I expected something miserable. How couldn’t it be? A place where men and women were tucked out of sight so they could bumble around the end of their lives — a place like Terra Hermosa. I thought about phoning Nora for this very reason, asking her to come, but then, sensing she’d say no, left it alone. But once I’d turned off the highway and pulled into the place, following the neatly paved driveway to the series of cream-colored signs and stucco buildings with red tile roofs, I saw Enderlin Estates Retirement Community was trying its best to bring to mind a Spanish hacienda taking a very long siesta. There were plantings and courtyards and chirping birds, a twisting stone path that led promisingly toward the main entrance nestled behind a wrought-iron gate.

I checked the paper where I’d written the address Gallo had given me.

Enderlin Estates. Apartment 210.

I walked into the deserted lobby, took an elevator to the second floor, encountering a redheaded nurse behind a front desk.

“I’m looking for Apartment Two-ten.”

“Last room at the end of the hall.”

I headed down the carpeted hallway, passing a young nurse helping an elderly woman with a walker. The door marked 210 was closed, and the name — the beautifully generic Bill Smith—was mounted on a tiny blue plaque beside the door.

I knocked and, when there was no answer, turned the knob. It opened into a large sitting room, sparsely furnished, awash with sunlight. There was a bedroom on the left with a single bed, a dresser, a bedside table — entirely bare except for a lamp and a figurine of the Virgin Mary, her hands together in prayer. No photos, no personal items of any kind, but Gallo had doubtlessly seen to this, so there would be total anonymity or, as she put it, no more dark memories. “What he needs now is peace,” she’d said with a look of warning.

“You looking for Bill?” a cheerful voice asked behind me.

I turned. A nurse stood in the open doorway.

“I just took him to the morning room.”

She explained how to find it. I made my way back down the elevator and along the main hall, passing Activity calendars, an advertisement for Movie Night—Bogart and Bacall together again! — stepping through the double wooden doors into an old-fashioned glass-walled solarium. The room was bright and cheerful, filled with potted palms and flowers, white wicker chairs, a gray stone floor. Classical piano music played feebly from somewhere — an old stereo beside a bookshelf packed with paperbacks.
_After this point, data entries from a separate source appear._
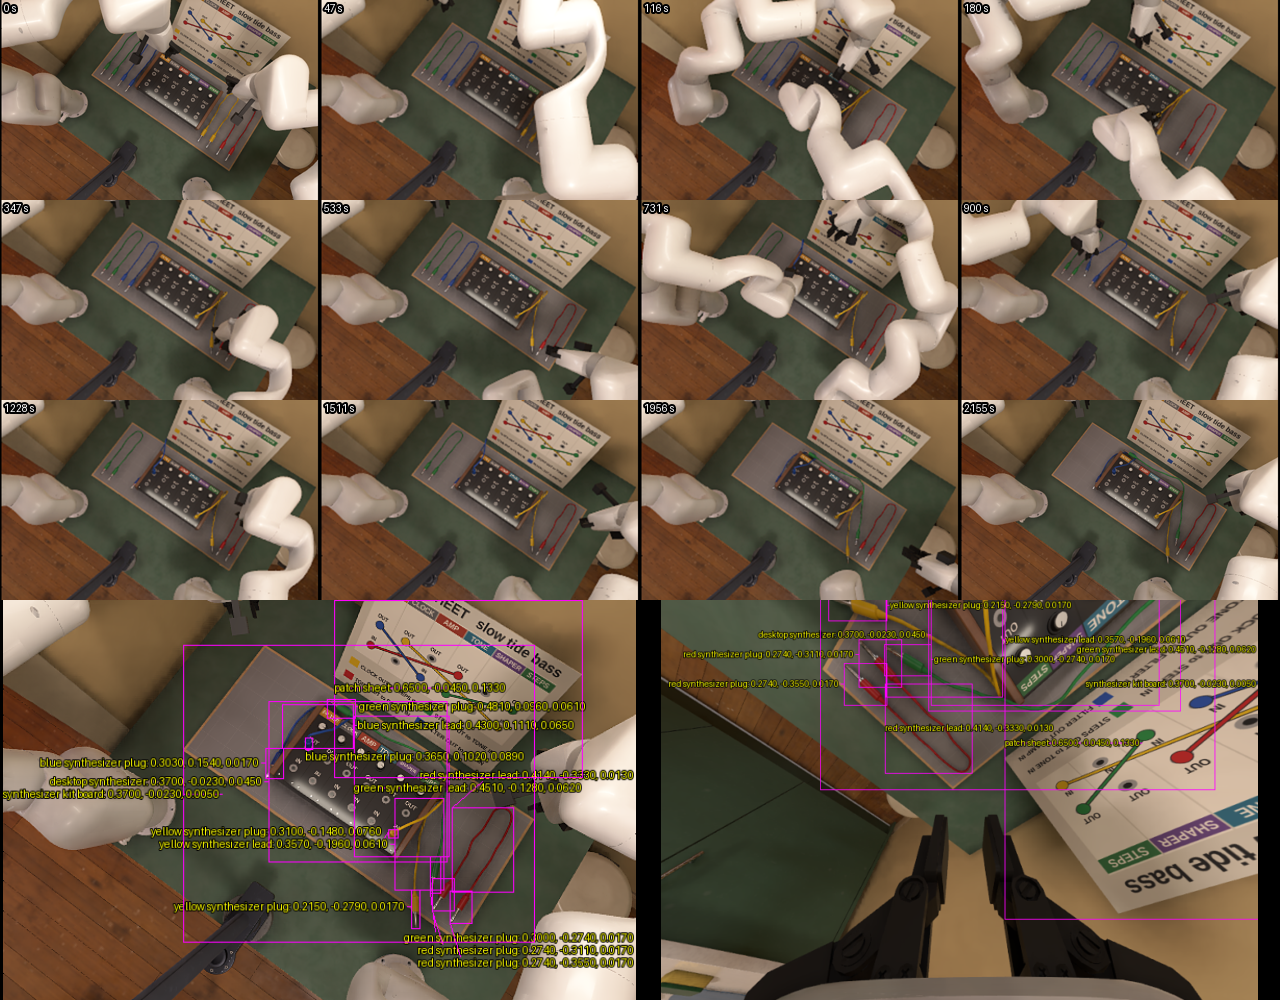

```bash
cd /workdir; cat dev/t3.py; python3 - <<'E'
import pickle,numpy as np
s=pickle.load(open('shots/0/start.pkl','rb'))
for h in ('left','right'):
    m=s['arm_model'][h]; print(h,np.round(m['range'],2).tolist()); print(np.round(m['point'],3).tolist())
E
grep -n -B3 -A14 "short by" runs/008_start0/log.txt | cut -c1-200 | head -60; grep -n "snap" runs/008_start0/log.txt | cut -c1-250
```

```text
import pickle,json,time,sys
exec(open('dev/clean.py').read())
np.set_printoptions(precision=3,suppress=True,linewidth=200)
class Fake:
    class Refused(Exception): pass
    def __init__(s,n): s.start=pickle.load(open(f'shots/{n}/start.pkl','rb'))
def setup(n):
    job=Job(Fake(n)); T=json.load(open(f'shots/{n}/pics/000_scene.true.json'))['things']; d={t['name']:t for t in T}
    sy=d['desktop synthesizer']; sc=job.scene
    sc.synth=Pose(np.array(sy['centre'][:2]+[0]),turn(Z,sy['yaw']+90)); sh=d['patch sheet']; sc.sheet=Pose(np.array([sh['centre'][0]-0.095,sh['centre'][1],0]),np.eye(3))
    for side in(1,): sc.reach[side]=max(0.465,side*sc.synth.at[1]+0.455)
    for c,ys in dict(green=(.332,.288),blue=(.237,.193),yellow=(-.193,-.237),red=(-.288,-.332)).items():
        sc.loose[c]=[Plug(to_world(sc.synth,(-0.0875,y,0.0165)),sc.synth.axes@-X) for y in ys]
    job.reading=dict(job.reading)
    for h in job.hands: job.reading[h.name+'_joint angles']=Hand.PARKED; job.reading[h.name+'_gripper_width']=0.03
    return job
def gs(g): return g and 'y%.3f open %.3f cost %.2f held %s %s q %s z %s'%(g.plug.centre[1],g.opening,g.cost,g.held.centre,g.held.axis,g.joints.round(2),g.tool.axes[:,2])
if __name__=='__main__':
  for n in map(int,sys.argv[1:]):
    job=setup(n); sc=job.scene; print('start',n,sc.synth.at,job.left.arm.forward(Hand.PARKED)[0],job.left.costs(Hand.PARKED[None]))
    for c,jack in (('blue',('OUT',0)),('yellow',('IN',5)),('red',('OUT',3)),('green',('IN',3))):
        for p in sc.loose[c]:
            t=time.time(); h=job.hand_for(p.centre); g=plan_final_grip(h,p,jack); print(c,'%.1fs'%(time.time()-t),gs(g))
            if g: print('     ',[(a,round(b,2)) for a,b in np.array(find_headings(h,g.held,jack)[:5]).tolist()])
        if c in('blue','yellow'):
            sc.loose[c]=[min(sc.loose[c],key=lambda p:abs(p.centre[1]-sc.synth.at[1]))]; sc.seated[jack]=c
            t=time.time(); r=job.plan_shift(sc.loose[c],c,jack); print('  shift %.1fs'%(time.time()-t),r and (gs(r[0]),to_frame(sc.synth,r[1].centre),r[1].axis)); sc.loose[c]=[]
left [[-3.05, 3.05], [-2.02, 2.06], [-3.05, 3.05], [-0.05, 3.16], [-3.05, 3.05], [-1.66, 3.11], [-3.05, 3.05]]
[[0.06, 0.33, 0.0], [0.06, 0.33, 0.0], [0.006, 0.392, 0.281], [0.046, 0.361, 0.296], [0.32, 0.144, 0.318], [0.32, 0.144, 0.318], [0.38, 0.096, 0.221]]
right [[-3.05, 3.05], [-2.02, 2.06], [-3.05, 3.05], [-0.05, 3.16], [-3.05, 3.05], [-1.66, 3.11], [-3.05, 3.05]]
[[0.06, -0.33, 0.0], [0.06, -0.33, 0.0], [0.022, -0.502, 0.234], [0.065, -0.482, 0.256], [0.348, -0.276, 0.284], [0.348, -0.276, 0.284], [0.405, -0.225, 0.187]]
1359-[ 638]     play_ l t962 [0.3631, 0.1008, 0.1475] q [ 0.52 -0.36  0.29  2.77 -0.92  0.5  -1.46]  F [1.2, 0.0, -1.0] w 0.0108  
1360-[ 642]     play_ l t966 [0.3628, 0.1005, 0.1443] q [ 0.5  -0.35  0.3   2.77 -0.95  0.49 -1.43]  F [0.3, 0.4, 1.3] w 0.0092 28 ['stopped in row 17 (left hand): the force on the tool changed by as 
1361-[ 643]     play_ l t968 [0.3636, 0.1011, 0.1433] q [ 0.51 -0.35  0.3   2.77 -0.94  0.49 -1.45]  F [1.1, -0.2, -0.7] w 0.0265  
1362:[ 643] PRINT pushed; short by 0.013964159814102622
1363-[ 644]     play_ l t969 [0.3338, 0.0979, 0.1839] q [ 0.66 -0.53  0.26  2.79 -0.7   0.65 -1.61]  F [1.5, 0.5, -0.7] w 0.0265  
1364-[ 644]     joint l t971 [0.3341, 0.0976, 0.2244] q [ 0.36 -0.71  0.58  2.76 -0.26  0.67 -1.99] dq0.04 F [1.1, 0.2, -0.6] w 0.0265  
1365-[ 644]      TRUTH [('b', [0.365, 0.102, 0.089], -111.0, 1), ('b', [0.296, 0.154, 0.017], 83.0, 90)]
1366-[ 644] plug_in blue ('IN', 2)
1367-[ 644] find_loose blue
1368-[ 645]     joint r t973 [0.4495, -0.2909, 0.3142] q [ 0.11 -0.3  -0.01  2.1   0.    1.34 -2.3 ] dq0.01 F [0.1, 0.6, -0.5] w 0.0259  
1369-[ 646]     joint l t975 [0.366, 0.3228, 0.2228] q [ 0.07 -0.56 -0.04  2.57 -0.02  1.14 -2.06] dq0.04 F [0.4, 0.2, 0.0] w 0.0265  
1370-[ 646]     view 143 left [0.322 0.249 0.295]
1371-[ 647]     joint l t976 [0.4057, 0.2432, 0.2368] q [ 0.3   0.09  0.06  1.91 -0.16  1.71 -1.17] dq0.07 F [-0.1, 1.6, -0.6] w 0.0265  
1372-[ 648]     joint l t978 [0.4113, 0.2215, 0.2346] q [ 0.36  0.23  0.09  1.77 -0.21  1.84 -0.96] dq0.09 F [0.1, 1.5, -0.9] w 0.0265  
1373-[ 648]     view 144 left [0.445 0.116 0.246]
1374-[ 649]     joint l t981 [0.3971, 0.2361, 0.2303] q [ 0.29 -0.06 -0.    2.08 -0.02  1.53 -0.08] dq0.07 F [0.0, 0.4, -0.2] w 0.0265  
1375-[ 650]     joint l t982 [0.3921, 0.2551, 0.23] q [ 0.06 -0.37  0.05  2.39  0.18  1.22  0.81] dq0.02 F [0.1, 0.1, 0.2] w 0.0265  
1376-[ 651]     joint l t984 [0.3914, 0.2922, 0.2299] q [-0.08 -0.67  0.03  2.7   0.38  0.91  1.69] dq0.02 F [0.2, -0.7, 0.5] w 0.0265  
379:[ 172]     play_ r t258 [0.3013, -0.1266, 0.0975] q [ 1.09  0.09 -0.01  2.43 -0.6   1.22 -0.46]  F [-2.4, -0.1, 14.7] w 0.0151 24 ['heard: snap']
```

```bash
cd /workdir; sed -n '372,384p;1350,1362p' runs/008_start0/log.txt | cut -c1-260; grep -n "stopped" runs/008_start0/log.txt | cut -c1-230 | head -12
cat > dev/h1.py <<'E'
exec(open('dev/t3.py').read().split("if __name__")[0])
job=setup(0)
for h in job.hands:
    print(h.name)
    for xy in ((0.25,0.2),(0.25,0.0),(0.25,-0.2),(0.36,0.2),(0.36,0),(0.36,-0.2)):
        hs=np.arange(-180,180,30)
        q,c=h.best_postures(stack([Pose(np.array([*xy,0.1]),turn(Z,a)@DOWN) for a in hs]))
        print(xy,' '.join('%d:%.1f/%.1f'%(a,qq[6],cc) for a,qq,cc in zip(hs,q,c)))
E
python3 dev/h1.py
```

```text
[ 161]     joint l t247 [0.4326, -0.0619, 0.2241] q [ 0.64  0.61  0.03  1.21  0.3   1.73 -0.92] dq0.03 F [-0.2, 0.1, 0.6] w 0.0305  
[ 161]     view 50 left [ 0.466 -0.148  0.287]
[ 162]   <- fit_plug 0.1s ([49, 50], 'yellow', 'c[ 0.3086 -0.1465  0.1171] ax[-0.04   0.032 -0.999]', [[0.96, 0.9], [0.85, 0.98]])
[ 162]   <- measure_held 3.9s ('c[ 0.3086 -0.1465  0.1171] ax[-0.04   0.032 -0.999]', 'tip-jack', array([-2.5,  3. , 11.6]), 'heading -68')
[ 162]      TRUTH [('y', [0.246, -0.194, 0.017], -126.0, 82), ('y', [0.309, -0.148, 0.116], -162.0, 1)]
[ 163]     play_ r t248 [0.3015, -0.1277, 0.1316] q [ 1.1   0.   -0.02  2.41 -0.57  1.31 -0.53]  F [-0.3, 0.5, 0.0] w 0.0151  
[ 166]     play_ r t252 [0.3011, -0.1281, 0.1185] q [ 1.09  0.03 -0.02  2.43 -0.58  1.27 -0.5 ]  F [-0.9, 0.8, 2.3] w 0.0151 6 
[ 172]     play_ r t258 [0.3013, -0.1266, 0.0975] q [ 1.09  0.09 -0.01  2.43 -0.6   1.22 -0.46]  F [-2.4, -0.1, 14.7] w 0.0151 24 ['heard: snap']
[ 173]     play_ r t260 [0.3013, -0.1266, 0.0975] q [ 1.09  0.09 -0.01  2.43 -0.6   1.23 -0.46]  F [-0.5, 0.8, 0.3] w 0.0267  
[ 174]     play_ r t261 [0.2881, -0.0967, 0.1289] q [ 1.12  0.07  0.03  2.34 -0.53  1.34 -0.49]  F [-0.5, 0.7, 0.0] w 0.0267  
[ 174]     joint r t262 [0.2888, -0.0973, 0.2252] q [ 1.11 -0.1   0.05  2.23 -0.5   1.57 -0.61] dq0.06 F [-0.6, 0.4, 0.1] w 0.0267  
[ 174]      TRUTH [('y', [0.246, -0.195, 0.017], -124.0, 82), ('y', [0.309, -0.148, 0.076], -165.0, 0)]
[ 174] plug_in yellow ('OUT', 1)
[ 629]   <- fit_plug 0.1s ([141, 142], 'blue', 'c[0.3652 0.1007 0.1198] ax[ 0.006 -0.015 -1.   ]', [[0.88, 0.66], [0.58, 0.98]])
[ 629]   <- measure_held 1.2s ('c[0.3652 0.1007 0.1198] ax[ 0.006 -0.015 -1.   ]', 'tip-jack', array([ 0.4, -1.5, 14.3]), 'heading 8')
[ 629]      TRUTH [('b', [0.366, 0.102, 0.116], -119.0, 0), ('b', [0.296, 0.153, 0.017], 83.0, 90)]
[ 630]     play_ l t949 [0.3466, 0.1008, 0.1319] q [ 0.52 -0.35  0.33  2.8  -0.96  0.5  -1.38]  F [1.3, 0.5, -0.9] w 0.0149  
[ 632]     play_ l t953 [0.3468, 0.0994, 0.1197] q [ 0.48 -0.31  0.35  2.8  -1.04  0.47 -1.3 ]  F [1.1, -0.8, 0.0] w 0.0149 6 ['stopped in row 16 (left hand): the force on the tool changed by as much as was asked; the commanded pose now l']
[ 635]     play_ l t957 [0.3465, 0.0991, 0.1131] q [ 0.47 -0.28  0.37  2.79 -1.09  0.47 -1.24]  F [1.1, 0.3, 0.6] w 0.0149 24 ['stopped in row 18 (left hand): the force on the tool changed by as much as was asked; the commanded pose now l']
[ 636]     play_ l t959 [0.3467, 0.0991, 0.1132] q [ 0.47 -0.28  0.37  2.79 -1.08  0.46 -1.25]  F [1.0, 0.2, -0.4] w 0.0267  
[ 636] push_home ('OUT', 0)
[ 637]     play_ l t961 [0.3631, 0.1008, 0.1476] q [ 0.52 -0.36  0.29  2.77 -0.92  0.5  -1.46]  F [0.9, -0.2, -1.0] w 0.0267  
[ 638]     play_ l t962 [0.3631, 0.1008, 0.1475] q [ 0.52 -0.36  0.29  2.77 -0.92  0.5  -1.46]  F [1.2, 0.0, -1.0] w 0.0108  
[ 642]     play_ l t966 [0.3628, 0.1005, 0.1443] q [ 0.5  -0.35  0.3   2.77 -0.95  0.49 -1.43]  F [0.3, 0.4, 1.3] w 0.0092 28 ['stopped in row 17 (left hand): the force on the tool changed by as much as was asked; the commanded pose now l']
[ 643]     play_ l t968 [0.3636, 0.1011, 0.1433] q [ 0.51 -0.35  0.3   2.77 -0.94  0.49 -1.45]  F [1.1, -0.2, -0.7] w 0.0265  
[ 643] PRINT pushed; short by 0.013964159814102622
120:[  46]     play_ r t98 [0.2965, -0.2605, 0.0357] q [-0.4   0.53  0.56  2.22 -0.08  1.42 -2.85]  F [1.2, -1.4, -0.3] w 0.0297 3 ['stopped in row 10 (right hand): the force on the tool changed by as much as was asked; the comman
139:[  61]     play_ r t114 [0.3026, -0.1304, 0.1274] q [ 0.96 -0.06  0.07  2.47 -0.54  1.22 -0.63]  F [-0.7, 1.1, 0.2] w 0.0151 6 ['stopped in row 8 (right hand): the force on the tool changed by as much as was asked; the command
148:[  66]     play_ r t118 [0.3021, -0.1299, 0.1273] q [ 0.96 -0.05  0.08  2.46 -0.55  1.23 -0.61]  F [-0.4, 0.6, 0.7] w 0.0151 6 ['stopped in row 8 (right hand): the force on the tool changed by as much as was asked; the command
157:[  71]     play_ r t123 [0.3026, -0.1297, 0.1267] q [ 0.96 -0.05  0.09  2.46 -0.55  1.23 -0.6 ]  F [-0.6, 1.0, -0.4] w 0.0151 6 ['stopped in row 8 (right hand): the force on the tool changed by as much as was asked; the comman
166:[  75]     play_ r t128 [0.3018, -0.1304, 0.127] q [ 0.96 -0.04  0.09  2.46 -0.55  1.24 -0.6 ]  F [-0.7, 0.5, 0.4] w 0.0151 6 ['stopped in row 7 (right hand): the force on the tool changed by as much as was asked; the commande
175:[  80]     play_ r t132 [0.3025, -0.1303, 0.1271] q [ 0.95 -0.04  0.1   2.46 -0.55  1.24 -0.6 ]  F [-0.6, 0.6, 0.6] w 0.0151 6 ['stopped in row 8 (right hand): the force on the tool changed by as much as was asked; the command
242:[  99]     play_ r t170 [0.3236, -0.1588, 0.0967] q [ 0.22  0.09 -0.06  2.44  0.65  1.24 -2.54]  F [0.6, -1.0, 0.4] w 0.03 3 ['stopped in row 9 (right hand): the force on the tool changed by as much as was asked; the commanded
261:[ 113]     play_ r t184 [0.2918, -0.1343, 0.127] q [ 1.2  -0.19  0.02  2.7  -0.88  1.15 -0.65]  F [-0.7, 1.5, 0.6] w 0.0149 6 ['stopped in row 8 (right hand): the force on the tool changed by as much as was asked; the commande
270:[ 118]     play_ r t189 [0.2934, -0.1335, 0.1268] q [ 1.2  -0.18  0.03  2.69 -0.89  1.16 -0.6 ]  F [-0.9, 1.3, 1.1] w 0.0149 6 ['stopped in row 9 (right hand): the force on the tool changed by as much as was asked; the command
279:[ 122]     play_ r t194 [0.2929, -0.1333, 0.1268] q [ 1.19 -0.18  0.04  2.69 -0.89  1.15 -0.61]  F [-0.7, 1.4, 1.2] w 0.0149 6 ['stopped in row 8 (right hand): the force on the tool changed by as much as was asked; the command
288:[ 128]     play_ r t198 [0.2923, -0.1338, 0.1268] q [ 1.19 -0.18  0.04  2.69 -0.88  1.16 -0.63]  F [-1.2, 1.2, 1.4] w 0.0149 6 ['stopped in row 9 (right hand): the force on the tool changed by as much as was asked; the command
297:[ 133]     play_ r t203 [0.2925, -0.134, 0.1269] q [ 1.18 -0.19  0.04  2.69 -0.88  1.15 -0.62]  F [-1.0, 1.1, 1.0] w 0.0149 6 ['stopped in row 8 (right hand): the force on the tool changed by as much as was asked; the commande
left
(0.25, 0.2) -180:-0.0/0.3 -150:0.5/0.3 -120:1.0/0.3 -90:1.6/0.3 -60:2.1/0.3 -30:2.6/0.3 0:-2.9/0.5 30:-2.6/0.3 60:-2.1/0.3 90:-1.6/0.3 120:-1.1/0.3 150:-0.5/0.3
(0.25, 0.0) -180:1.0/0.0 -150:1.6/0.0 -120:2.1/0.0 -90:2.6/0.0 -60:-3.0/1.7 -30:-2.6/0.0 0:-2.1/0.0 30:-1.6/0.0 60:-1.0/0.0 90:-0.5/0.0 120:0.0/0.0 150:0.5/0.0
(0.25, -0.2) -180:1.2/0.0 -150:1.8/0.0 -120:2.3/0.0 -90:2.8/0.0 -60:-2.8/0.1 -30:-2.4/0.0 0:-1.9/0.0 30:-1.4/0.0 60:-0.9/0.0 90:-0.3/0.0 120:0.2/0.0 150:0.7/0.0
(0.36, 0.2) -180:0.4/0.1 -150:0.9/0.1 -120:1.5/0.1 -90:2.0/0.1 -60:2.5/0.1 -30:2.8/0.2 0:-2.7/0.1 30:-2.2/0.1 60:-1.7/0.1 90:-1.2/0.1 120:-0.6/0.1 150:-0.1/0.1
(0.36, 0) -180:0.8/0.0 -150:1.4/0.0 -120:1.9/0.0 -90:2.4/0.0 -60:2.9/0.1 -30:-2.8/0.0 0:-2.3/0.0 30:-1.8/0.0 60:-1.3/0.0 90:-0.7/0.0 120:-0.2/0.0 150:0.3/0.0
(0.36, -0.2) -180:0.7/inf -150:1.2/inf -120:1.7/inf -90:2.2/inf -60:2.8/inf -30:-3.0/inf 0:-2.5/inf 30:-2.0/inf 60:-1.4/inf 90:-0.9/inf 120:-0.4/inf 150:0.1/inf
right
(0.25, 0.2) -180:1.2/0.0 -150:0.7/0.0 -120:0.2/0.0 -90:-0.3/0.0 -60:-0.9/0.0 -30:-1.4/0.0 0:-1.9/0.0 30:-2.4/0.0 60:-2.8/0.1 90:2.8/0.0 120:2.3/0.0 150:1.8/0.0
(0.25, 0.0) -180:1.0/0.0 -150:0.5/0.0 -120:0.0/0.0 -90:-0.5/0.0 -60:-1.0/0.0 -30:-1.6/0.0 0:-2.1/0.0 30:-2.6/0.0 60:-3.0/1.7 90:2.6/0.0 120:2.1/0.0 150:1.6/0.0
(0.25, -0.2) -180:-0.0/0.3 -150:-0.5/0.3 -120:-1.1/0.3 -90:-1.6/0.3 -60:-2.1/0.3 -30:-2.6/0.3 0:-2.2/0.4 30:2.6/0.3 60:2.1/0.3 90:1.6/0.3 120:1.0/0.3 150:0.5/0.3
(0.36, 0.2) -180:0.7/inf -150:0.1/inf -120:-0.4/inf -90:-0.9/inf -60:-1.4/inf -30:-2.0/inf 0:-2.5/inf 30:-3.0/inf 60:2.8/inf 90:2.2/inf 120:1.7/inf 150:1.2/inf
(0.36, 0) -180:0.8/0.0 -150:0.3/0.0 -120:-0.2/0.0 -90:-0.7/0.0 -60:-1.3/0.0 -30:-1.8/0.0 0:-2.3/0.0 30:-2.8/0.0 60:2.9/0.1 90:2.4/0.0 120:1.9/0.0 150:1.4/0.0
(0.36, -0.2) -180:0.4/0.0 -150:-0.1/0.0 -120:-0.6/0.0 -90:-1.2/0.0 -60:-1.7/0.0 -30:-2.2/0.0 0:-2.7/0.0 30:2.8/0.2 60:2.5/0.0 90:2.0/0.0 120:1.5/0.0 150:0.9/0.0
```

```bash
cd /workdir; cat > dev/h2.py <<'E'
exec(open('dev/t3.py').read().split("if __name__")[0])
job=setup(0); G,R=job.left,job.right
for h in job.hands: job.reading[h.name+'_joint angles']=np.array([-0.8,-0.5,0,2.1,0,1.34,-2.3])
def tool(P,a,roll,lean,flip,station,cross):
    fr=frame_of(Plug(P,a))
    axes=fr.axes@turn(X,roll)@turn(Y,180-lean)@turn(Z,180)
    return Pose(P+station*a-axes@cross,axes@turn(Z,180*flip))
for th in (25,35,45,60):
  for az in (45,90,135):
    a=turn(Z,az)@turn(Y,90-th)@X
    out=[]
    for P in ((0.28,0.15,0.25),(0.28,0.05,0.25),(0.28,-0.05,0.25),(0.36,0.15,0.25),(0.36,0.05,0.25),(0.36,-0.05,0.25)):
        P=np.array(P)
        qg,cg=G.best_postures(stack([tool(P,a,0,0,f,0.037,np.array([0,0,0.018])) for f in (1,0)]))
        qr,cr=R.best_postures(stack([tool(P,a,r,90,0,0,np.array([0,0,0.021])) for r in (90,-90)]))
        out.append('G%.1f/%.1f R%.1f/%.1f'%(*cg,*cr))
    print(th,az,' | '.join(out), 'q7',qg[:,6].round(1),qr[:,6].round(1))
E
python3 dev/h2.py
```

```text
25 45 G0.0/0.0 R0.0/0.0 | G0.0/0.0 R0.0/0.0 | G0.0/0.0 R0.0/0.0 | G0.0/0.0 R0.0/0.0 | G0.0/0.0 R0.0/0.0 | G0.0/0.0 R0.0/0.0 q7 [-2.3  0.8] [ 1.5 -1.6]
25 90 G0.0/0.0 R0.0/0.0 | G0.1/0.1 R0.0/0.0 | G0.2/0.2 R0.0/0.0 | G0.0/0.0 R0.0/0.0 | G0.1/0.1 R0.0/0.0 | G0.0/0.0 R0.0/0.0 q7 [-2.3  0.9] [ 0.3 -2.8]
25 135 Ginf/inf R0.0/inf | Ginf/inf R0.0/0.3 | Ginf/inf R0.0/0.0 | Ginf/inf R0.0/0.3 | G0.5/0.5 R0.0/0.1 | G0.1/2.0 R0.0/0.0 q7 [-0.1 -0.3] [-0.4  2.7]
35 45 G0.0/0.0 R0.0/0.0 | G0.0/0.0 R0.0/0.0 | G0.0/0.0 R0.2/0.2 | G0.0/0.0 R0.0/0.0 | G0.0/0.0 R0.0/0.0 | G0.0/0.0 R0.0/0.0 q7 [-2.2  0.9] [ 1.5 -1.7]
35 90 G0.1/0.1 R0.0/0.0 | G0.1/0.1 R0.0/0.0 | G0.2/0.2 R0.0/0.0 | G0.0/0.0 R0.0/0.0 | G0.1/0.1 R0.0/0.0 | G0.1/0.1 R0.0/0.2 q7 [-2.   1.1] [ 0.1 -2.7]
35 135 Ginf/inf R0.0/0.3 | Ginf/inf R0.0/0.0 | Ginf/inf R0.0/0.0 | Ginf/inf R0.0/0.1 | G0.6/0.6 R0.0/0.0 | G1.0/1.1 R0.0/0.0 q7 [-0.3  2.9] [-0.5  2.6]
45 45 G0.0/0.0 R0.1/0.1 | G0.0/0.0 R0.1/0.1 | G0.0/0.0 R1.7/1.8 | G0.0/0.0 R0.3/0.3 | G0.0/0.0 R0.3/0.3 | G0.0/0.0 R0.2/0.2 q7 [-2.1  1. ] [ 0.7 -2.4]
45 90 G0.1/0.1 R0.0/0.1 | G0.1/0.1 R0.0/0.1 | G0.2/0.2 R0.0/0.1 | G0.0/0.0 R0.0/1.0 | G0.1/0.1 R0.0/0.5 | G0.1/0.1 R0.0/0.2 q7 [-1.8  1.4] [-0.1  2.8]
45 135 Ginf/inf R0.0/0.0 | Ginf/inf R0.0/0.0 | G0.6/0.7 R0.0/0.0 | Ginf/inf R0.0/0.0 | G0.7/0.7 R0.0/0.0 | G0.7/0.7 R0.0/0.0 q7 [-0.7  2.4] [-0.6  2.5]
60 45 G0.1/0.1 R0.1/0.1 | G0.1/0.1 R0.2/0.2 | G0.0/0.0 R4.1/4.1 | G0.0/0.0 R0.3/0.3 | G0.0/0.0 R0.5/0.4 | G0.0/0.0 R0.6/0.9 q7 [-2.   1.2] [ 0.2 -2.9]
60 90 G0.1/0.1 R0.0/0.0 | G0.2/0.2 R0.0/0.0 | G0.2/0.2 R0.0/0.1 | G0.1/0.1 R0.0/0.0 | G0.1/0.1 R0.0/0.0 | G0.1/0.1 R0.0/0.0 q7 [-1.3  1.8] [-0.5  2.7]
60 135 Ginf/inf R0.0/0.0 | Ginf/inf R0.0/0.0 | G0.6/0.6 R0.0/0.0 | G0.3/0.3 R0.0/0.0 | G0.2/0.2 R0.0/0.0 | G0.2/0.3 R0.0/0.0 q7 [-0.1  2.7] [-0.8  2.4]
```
It was crowded. Elderly men and women, moving as if they were underwater, hair that looked like a few wisps off a cloud, sat at tables with jigsaw puzzles and checkerboards. A few nurses sat among them, quietly reading aloud, one pinning a pink carnation to an old man’s lapel.

Yet my eyes were pulled away from the activity to one man.

He sat alone on the farthest side of the room in the corner, his back to me. He was in front of the windows, staring out. And even though he was in a wheelchair, wearing an old gray sweater and old-man shoes, there was something sturdy about him, something oddly immobile.

I stepped toward him.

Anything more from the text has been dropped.